01-12-2020 - JERUSALEM POST

A Turquia quer trabalhar com o Hamas e atacar Israel ou normalizar as relações com o Estado judeu?

O governo de extrema direita da Turquia recebeu líderes do Hamas duas vezes este ano - e apoiou afirmações de que "Jerusalém é nossa" e que "libertará" a mesquita al-Aqsa do controle de Israel - mas agora quer usar Israel para escapar de seu isolamento de Washington .
Essa parece ser a mensagem que saiu de um novo relatório: que o “serviço de inteligência nacional da Turquia tem mantido conversações secretas com autoridades israelenses”, de acordo com o Al-Monitor.

Por um lado, as mesmas autoridades turcas prometeram trabalhar grupos como o Hamas e atacar Israel em todas as oportunidades, com figuras-chave comparando Israel aos nazistas e ecoando a retórica do regime iraniano sobre Israel. Mas o artigo do Al-Monitor afirma que a Turquia quer “normalizar” as relações com Israel. Este é o mesmo regime de Ancara que ameaçou romper as relações com os Estados do Golfo devido à normalização das relações.
O que mudou?
Ancara foi isolada de Washington nos últimos meses. Embora a Turquia tenha sido capaz de controlar a política externa da administração Trump na Síria e em outras áreas por anos por meio de um lobby cuidadosamente orquestrado em Washington, ela perdeu influência enquanto continuava a atacar Israel, comprar o sistema de defesa aérea S-400 da Rússia e ameaçar os EUA e seus aliados.
Em 2017, durante uma visita presidencial turca a Washington, a segurança turca atacou manifestantes americanos pacíficos. Então, Ancara manteve um pastor americano como refém. Ele assediou soldados americanos em aeroportos e prendeu um funcionário consular dos Estados Unidos. No entanto, o presidente turco Recep Tayyip Erdogan tinha uma linha direta com o presidente dos EUA Donald Trump, muitas vezes repreendendo o presidente dos EUA e ordenando-lhe que deixasse a Síria. Isso levou ao caos na Síria e à limpeza étnica entre 2018 e 2019. 
A narrativa de Ancara, frequentemente tecida em conversas com Trump, era que ela poderia lidar com a Síria e economizar custos para os EUA. Mas a invasão em 2019, onde a Turquia atacou parceiros dos EUA, e a presença de oficiais do ISIS e membros da Al-Qaeda no norte da Síria ocupado pela Turquia, levaram os EUA a se perguntar se eles estavam conseguindo um mau negócio.

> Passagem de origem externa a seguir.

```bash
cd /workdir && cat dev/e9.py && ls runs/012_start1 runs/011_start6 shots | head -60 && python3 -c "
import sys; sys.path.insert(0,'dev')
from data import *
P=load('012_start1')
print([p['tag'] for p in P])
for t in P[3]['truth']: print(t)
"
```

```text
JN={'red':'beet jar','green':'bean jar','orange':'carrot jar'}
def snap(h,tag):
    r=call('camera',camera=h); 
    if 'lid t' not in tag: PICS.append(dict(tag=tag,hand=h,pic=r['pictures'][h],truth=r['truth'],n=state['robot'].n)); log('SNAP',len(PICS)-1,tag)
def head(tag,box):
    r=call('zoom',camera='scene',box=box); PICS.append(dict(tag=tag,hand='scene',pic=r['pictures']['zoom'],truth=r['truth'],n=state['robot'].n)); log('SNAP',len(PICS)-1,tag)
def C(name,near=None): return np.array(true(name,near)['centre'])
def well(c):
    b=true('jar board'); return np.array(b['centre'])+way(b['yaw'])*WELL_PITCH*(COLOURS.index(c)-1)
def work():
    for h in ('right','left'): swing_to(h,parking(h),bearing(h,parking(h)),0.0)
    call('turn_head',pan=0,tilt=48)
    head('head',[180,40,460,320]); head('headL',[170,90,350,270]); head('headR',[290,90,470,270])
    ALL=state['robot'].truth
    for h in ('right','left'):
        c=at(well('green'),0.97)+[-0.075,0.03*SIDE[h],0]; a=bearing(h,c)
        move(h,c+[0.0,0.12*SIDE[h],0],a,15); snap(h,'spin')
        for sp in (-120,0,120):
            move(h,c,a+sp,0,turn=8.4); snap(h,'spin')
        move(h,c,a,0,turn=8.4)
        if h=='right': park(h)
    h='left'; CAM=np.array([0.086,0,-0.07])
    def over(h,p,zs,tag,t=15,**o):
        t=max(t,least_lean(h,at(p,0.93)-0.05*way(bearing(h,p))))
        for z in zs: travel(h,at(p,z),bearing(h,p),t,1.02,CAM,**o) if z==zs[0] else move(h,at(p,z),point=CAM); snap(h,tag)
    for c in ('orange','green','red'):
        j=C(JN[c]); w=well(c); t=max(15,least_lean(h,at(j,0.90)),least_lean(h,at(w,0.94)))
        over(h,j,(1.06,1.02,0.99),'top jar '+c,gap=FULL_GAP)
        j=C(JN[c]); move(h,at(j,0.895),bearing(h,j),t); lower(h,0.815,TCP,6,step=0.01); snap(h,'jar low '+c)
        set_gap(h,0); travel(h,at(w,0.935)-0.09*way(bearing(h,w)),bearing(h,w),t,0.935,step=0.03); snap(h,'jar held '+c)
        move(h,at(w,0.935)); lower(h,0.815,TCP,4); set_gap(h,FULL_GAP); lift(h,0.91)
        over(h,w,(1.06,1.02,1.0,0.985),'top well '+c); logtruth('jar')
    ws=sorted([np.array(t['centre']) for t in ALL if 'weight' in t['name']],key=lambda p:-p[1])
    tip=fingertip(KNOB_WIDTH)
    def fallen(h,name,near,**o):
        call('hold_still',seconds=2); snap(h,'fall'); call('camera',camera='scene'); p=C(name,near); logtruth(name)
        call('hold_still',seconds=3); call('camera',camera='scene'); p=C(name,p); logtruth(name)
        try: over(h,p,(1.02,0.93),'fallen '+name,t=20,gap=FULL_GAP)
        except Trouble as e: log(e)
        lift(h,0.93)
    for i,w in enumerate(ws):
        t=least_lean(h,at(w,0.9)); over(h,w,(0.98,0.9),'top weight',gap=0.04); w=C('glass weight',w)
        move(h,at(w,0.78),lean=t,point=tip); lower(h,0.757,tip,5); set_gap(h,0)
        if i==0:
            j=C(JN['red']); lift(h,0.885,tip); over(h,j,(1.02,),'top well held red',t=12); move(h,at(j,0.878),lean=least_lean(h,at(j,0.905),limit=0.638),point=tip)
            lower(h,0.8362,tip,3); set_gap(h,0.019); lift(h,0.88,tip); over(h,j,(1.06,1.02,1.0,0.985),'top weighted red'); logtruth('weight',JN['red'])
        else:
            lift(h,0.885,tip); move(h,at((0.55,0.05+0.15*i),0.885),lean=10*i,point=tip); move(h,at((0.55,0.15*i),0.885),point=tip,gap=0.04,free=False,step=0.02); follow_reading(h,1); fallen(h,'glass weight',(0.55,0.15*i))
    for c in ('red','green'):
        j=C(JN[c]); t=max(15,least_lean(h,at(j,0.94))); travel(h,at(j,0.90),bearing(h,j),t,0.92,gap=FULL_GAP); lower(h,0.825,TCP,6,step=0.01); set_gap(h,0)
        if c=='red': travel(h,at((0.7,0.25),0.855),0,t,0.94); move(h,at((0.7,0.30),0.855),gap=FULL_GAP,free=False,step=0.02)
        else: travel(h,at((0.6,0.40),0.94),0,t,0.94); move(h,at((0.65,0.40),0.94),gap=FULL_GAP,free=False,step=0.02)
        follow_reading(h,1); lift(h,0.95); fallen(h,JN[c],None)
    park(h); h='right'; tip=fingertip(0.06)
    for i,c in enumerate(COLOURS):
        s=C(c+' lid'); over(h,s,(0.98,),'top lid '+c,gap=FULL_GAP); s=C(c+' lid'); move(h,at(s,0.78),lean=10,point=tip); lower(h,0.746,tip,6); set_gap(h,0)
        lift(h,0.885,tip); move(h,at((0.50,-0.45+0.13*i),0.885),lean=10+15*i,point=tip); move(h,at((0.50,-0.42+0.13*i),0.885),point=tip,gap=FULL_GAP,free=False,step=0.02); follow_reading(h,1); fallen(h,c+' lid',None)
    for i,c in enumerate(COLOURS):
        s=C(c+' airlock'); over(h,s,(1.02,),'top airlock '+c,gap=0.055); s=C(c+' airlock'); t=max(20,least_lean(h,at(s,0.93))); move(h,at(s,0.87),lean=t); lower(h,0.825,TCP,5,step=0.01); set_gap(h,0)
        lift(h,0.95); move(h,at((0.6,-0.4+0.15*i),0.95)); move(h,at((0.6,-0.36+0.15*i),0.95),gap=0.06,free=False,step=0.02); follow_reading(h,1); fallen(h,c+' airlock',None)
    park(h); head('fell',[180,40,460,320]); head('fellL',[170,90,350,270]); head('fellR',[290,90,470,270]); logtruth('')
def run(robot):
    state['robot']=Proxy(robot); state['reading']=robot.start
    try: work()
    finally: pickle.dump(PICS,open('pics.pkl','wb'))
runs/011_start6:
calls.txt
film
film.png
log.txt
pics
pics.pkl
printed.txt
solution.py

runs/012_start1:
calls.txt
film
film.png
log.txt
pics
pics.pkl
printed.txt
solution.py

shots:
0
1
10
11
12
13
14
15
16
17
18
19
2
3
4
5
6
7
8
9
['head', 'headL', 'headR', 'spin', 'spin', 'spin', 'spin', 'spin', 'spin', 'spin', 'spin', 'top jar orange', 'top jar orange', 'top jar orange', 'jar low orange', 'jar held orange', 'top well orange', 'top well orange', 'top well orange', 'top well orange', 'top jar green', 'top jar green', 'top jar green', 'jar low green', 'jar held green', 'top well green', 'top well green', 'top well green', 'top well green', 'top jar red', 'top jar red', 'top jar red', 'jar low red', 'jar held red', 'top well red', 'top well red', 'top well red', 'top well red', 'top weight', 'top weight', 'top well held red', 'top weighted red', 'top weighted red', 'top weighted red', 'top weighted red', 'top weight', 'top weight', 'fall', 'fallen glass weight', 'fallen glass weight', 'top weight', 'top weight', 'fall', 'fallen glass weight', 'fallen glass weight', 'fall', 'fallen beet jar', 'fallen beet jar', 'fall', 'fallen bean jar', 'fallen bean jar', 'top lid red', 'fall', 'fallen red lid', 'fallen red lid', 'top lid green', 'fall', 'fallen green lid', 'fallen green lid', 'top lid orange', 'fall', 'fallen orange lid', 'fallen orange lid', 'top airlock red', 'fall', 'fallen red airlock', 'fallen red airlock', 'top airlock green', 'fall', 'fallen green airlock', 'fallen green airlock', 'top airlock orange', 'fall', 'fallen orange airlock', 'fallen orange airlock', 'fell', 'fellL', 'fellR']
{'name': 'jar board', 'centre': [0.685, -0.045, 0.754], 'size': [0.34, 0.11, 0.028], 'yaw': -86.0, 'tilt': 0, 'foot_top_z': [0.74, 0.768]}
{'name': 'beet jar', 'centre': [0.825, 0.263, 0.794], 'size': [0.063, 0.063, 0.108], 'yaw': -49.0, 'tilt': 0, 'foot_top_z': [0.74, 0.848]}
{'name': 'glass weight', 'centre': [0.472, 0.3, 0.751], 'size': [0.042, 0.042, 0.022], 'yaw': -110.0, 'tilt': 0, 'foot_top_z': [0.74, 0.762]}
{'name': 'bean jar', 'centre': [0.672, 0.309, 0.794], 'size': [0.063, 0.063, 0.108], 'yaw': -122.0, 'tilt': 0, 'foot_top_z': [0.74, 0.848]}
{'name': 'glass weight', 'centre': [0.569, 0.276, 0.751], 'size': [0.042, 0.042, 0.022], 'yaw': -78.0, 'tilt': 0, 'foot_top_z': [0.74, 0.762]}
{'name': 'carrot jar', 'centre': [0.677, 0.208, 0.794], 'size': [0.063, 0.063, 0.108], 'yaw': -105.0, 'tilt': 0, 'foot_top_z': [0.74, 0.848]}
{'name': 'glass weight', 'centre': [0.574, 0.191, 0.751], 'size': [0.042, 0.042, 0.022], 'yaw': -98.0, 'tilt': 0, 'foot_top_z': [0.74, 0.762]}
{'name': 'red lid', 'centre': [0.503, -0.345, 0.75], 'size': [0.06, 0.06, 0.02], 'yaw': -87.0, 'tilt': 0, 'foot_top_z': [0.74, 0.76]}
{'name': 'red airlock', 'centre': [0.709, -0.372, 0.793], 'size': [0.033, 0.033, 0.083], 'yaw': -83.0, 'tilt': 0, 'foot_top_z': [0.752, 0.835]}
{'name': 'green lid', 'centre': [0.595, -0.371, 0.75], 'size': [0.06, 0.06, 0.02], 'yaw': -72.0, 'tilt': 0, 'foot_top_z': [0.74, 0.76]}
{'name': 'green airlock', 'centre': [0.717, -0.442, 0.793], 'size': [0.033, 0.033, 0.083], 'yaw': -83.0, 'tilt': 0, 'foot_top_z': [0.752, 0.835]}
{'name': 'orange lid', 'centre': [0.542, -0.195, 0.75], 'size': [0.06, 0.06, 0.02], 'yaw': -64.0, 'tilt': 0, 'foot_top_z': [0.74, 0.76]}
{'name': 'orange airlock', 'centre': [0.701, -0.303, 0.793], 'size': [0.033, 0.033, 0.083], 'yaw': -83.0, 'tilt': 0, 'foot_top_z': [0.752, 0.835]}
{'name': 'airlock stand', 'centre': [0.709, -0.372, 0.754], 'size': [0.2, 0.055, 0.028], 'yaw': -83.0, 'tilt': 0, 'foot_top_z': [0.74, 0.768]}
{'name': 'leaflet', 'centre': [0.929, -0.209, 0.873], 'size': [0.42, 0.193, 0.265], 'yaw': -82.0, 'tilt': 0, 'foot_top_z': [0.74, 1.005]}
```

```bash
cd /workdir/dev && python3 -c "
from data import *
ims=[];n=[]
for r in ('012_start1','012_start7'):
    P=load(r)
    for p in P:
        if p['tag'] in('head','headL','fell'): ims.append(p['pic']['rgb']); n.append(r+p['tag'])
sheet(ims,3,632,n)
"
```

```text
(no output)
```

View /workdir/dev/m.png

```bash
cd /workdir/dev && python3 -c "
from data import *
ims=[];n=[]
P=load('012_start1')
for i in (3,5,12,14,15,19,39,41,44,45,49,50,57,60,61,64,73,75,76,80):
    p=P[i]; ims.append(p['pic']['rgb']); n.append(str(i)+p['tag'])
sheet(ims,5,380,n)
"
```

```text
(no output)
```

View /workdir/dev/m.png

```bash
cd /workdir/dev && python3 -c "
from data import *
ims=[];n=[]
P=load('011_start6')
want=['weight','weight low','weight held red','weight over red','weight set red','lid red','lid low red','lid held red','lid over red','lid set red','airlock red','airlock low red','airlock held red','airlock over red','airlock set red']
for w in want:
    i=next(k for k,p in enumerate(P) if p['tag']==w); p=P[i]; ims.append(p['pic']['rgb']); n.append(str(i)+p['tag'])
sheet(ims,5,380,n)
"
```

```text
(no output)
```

Os elementos mais pró-Ancara no Departamento de Estado dos EUA, como a Síria e o enviado anti-ISIS James Jeffrey, deixaram seus cargos quando Trump perdeu as eleições nos EUA. Quando Pompeo veio à região nos últimos meses, ele evitou a Turquia. Não mais apaziguamento, não mais rastejar para Ancara, parecia ser a mensagem.
No passado, os Estados Unidos compartilhavam inteligência com a Turquia, apenas para descobrir que Ancara contratou refugiados sírios, treinou-os como mercenários fanáticos religiosos e os enviou para caçar mulheres como Hevrin Khalaf na Síria, um ativista que havia trabalhado com os EUA. Cristãos e yazidis disseram às autoridades americanas que foram limpos etnicamente por membros do Exército Nacional Sírio apoiados pela Turquia. Então a Turquia encorajou uma guerra entre o Azerbaijão e a Armênia e ameaçou a Grécia, aliada da América na OTAN.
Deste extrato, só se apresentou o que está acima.